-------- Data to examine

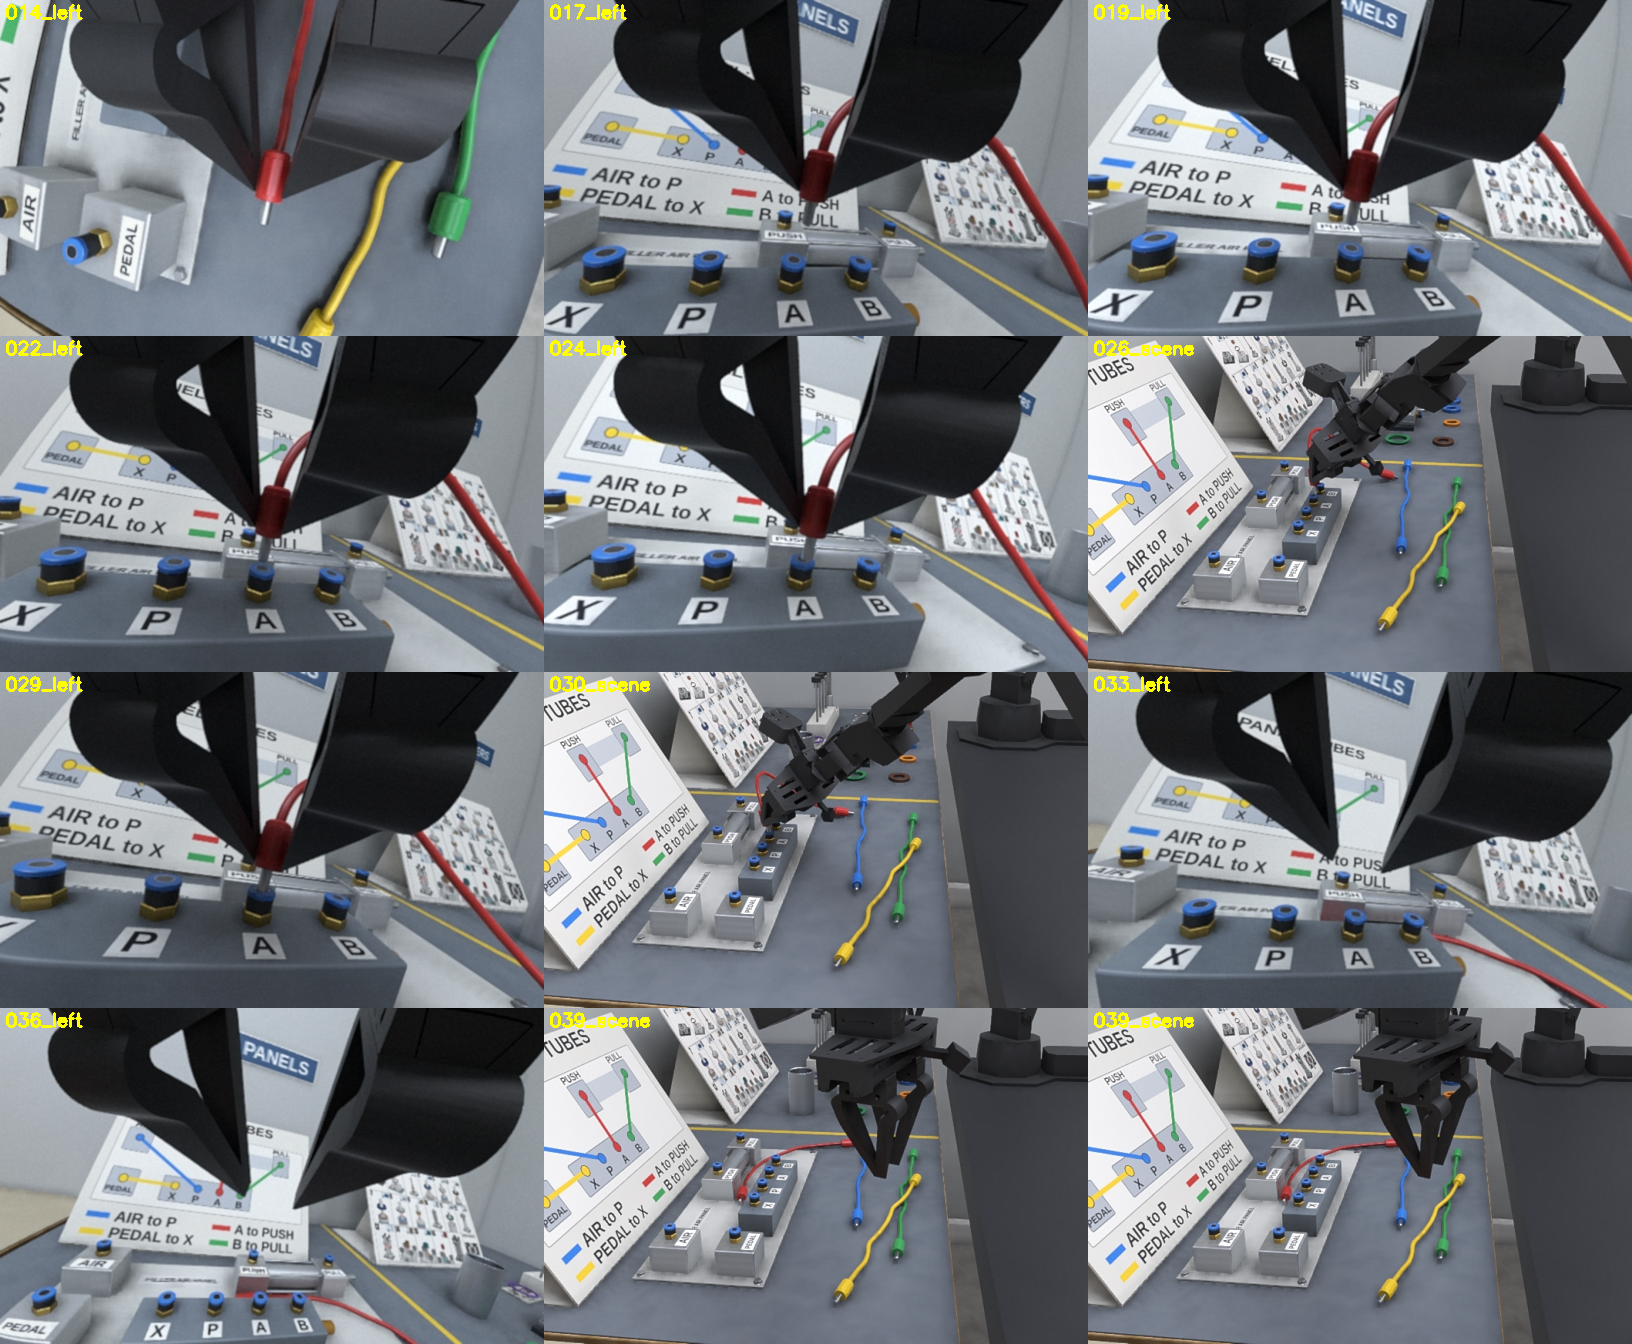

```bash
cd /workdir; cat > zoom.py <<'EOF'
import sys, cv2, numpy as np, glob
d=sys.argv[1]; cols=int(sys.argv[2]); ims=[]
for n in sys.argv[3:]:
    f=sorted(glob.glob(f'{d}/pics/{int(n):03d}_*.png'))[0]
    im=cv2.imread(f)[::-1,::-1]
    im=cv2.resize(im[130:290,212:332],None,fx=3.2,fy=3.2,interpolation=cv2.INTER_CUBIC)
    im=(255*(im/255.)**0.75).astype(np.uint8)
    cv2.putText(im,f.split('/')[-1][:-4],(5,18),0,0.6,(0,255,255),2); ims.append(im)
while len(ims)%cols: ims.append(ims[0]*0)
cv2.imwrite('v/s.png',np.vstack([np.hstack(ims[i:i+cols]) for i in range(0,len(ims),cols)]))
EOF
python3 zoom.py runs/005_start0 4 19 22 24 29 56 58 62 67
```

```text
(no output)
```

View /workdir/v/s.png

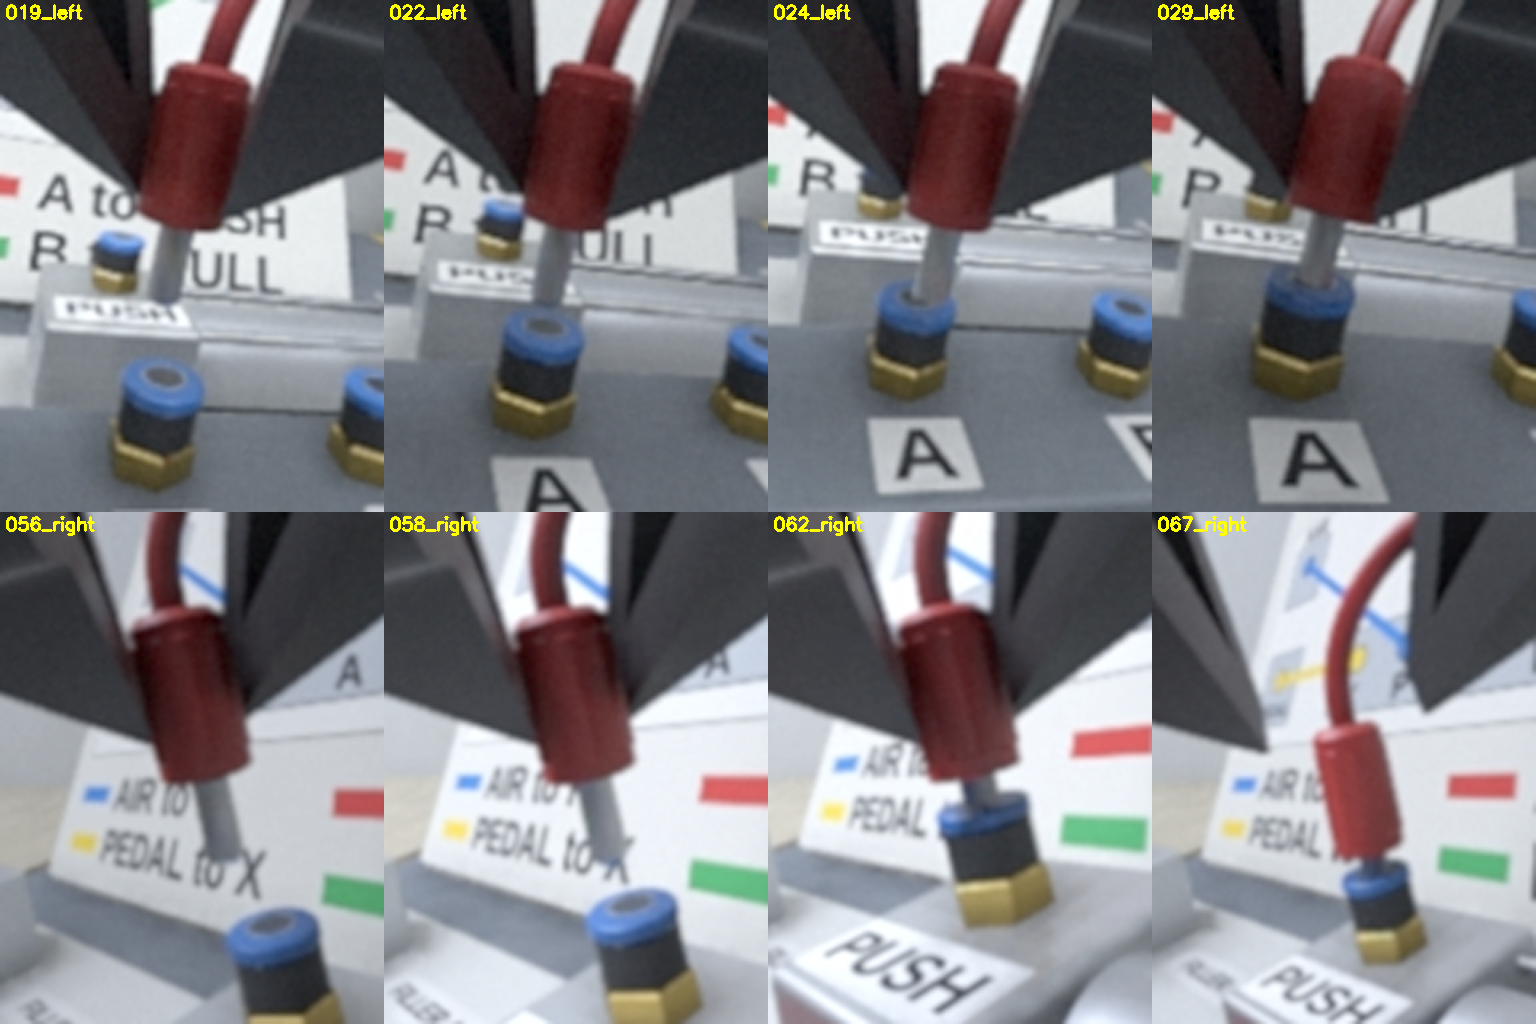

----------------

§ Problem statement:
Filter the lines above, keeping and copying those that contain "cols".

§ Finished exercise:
d=sys.argv[1]; cols=int(sys.argv[2]); ims=[]
while len(ims)%cols: ims.append(ims[0]*0)
cv2.imwrite('v/s.png',np.vstack([np.hstack(ims[i:i+cols]) for i in range(0,len(ims),cols)]))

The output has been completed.